No bid as in folks don't answer the phone if they think you are calling regarding that (whatever it may be) topic. The folks who think the markets for junk bonds, let alone the really esoteric stuff are efficient are simply incorrect. When "sentiment" turns bad on something, all John Q. Hedge Funds' investors' often want to hear is "we're not involved." They don't want to know about the potential for profit by buying at a steep discount.

Hey Banker,

Rough coupla days but a gift from the Bear God if you have any dry powder and the nerve... Smile

Looks like you were bang on about the over crowded USD trade vs the euro (did I remember that one right?).

Idoc,

so take that!

Um........perhaps you are supposing that I was doing something more that simply recounting a conversation some might find interesting? If so you're incorrect. As for the MS guy, that's my story too and I offer him a nod and a well done.

Banker,

seriously, hedge fund managers i've come to know don't have any greater insight to the mkts than we have here. in fact sometimes less b/c they HAVE to believe in bull mkts and financial alchemy. its the reason for their existence and the perpetuation of that existence. so many of them are on the wrong side of the trade now that they are throwing the Hail Mary right now just as we're entering recession.

Open your eyes people, the ten year treasury has outperformed the s&p 500 for nine years running - very soon to be ten years. Houston, we have a problem. When wall street was selling large cap, tech and ipo's they were a bad investment be it the late 1920's, late 1960's or the late 1990's. Same with so many other wall street sales products. The public at large are suckers, especially large state pension plans. Wall street has even figured out a way to sucker people on the safest of all investments - a house. Smell the coffee people.

Wealth is for all!

Rough coupla days huh?
Banker | 11.29.07 - 5:31 pm | #

this is the part that didn't sit too well.

It's a bit of an amazing statement to me of how much fear and paranoia has spread

It's been there all along, buried, hidden. It pervades the culture, quietly, but it's detectable in many areas. I first noticed it almost two years, in the job market, and lately in the romance department.

There is a level of distrust and dishonesty through the culture.

Andrew: Maybe you are referring to Tanta's great post Reelin' In the Suckers?
Calculated Risk: Reelin' In the Suckers

It was regarding equity tranches in CDOs. But the other point was that pension fund managers are suckers on Wall Street.

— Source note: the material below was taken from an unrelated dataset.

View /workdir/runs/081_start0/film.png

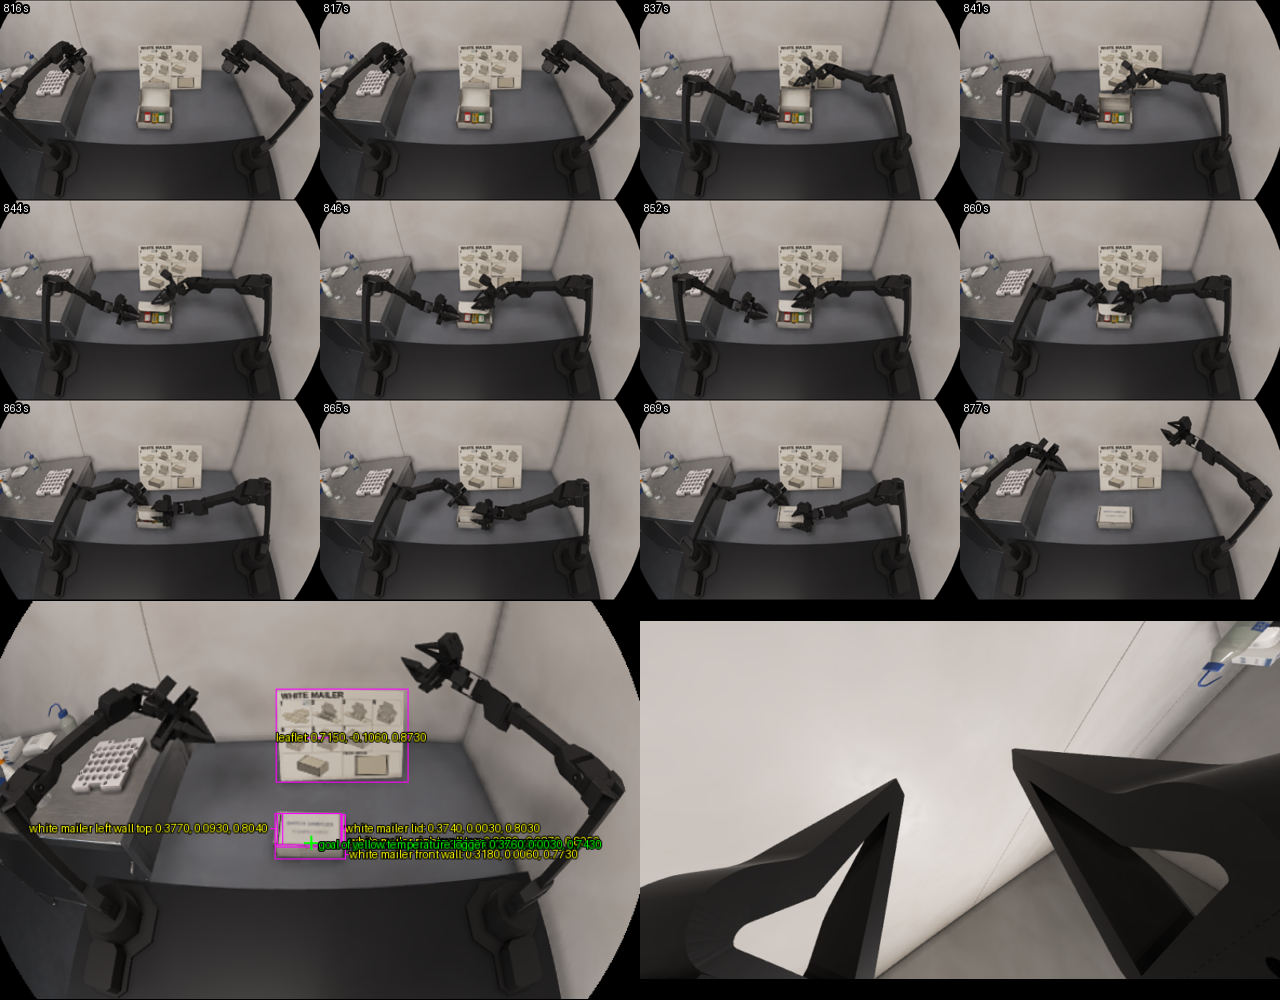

Teachers, firefighters, and police officers: you are not just the sucker at the table here. You are the sucker at the table of the suckers in the big casino of suckers. Your "managers" of your pension money just took the "opportunity" to assume the risk that Wall Street does not want to keep because it doesn't think a "20% return" is worth it.

energyecon,

If I dared make a currency prediction at some point and I happened to be correct? That is a quintessential blind squirrel story.

On another topic, each day MLEC continues to be pursued, when it seems to me it is already obsolete, your "single point of failure" argument gains plausibility.

idoc,

Sorry about that. All that was was supposed to be me walking into a familiar bar, looking at the financial screens and news and acknowledging to the guys I sat next to things were tough. It was unrelated to the dinner story. Or supposed to be anyway.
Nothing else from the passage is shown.